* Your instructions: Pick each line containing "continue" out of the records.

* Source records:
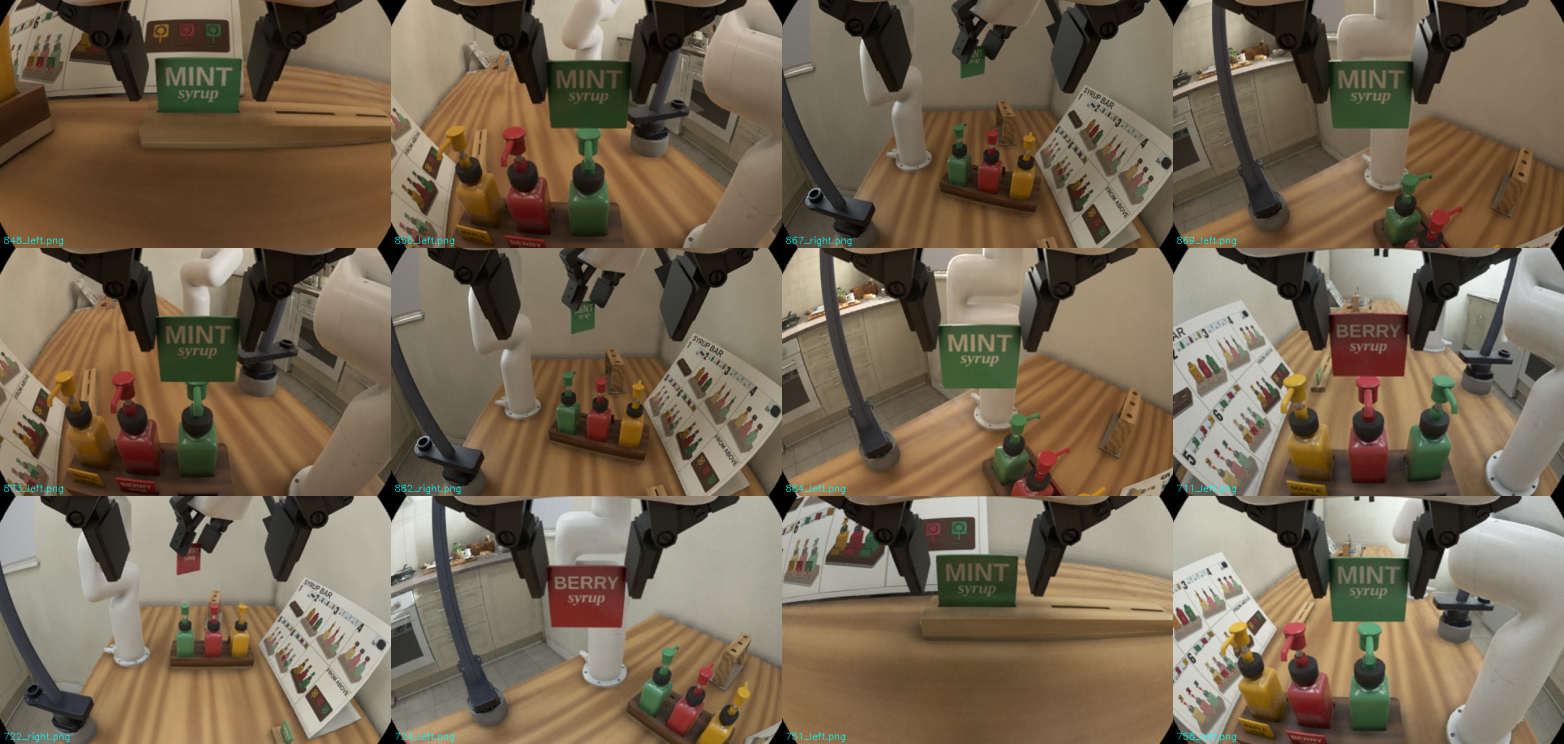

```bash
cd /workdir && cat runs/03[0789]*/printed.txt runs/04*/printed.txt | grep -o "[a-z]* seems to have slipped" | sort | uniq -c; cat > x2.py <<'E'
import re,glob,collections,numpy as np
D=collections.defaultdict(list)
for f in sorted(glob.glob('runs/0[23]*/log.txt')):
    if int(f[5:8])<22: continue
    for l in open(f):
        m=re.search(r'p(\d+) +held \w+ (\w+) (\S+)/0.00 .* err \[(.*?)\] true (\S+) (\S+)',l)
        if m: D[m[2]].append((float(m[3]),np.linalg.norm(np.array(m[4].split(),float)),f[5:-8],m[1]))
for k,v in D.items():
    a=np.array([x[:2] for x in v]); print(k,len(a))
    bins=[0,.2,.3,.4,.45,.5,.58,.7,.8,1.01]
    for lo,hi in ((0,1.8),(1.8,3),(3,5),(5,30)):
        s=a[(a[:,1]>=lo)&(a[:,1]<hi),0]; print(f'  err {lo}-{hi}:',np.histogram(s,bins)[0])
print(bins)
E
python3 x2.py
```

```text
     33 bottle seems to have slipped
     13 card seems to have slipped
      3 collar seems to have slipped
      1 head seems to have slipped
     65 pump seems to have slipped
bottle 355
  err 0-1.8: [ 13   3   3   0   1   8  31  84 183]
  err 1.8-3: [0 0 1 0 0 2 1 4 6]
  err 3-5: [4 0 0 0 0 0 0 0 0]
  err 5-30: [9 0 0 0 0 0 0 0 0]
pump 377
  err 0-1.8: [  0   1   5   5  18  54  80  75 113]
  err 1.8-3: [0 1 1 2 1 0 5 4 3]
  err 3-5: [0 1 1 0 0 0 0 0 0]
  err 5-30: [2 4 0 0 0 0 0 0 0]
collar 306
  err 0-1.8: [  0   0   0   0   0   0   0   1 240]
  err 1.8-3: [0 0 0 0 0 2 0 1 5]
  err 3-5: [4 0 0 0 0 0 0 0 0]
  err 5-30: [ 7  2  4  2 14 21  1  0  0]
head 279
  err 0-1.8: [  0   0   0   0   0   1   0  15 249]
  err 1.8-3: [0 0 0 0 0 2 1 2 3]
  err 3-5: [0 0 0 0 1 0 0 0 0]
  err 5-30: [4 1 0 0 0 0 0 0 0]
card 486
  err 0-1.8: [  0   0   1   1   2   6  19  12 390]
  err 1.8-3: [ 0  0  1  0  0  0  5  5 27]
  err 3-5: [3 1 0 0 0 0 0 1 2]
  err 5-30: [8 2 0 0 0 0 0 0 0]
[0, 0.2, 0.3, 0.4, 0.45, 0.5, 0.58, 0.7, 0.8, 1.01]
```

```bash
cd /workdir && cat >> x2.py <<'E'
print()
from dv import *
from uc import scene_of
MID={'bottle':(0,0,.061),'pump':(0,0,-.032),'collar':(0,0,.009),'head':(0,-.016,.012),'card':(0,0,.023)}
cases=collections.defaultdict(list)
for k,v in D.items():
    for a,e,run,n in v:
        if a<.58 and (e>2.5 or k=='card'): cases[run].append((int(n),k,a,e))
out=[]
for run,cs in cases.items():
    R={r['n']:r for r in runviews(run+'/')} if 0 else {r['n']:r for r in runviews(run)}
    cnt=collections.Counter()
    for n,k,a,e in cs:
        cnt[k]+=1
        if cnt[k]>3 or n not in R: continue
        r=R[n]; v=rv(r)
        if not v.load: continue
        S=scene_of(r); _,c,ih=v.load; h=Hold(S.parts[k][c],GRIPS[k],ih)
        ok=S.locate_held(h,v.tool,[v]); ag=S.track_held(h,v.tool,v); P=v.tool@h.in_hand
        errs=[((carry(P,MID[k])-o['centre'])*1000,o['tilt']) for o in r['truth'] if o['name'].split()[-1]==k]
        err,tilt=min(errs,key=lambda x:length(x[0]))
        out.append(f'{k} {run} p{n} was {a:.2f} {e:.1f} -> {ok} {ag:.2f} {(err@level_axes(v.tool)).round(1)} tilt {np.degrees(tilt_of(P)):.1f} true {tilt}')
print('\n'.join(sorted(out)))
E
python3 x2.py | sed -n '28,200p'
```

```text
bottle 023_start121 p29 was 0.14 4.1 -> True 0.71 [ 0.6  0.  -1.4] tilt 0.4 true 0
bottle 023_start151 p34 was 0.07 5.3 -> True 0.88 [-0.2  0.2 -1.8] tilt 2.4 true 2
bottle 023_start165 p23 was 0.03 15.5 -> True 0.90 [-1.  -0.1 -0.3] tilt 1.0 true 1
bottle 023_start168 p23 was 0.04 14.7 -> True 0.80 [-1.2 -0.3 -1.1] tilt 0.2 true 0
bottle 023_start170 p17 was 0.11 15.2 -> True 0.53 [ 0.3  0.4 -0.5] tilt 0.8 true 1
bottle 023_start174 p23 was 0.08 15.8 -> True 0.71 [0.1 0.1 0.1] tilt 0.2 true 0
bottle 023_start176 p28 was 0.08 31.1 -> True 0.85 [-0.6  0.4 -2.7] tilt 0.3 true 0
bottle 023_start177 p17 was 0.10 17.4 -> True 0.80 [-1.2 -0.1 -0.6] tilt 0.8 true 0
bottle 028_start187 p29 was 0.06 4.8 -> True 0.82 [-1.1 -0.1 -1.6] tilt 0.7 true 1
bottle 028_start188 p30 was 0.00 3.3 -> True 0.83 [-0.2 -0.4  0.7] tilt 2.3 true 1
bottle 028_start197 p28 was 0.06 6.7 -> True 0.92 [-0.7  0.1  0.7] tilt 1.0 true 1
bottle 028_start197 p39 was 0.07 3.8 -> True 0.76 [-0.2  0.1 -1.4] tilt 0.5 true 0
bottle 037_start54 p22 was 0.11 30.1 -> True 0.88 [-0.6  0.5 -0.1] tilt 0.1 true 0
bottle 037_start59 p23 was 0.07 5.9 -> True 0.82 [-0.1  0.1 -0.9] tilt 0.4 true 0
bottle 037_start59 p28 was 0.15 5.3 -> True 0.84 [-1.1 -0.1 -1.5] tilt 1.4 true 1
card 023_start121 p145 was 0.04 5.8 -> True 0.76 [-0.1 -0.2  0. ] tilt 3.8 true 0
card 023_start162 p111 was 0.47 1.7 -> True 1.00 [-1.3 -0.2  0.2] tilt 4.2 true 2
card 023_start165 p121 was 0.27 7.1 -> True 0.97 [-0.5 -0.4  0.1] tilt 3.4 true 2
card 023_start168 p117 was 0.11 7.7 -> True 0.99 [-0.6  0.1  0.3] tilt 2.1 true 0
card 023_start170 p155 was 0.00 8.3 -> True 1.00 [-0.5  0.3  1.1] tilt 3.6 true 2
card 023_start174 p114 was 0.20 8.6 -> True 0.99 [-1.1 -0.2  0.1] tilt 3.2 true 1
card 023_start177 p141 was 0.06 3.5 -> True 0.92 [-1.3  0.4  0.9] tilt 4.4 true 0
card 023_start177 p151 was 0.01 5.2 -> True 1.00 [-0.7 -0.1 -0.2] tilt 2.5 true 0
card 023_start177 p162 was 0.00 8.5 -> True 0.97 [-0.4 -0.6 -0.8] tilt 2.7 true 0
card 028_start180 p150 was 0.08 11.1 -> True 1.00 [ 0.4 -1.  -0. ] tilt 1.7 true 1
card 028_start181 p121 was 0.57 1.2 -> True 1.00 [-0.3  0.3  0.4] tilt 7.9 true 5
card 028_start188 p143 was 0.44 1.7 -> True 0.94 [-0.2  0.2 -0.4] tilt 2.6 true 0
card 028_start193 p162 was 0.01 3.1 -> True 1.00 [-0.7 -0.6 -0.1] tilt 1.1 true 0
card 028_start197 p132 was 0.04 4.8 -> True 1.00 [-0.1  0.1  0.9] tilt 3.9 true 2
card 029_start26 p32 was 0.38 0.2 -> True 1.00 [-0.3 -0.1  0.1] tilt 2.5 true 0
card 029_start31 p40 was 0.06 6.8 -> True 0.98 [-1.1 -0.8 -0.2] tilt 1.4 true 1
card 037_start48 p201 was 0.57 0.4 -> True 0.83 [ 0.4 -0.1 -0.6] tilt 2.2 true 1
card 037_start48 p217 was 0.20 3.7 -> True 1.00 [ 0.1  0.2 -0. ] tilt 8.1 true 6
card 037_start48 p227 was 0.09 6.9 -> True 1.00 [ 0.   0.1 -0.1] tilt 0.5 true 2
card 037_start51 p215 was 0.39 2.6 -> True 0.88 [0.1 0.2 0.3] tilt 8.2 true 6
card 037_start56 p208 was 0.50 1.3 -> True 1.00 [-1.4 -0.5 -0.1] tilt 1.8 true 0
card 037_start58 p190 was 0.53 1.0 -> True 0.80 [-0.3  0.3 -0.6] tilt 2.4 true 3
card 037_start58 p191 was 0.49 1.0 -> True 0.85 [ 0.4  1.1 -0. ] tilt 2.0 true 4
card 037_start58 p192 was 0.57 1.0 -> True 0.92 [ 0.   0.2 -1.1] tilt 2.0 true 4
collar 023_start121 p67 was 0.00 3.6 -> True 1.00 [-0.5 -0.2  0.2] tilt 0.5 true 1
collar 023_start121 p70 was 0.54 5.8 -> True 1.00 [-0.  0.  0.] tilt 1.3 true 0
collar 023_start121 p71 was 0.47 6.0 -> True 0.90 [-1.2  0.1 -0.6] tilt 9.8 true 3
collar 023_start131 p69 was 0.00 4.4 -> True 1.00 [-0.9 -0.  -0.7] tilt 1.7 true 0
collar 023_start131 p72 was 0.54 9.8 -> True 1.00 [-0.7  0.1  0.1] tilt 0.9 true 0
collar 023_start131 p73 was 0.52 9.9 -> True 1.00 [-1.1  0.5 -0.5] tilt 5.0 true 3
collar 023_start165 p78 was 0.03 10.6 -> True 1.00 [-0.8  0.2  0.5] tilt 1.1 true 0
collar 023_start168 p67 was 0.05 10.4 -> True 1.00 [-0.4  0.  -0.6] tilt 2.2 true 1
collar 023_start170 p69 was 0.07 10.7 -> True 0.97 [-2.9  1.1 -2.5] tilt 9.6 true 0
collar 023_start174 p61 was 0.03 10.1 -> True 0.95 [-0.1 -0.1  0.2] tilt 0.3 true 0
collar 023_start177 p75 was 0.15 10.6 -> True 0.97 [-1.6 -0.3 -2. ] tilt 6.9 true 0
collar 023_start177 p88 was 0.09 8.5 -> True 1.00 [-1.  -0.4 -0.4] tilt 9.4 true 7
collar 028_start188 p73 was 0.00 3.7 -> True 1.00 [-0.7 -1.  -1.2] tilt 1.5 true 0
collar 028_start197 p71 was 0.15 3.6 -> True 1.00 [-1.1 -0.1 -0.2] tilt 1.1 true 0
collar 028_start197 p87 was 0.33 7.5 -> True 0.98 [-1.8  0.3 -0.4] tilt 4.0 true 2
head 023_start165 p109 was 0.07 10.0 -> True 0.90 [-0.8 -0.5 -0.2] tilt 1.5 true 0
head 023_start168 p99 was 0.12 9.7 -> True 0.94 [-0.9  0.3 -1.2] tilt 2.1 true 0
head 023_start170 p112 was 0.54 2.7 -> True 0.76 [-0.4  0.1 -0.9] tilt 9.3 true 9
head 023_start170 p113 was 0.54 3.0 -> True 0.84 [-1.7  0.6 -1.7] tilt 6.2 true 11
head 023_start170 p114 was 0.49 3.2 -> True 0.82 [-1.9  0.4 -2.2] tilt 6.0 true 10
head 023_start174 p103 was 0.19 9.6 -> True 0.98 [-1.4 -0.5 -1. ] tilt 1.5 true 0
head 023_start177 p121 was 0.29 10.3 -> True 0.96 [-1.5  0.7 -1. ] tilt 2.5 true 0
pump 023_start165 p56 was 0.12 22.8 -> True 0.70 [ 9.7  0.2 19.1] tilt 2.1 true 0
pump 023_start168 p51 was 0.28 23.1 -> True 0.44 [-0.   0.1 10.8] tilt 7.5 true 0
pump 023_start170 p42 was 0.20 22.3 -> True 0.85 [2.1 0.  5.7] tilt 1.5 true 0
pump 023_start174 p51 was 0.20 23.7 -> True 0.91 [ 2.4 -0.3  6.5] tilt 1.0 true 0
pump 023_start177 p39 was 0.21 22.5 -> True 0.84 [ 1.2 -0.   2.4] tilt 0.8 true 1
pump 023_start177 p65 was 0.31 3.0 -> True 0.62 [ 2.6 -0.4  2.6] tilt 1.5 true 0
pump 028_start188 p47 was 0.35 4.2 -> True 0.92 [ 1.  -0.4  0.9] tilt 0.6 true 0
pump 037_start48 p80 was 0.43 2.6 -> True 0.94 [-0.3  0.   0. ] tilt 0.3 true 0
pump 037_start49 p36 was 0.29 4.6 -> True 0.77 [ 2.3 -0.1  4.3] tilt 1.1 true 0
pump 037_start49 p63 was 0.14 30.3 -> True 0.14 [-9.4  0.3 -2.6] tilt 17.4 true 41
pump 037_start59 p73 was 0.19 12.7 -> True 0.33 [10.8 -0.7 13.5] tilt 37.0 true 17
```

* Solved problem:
    if int(f[5:8])<22: continue
        if cnt[k]>3 or n not in R: continue
        if not v.load: continue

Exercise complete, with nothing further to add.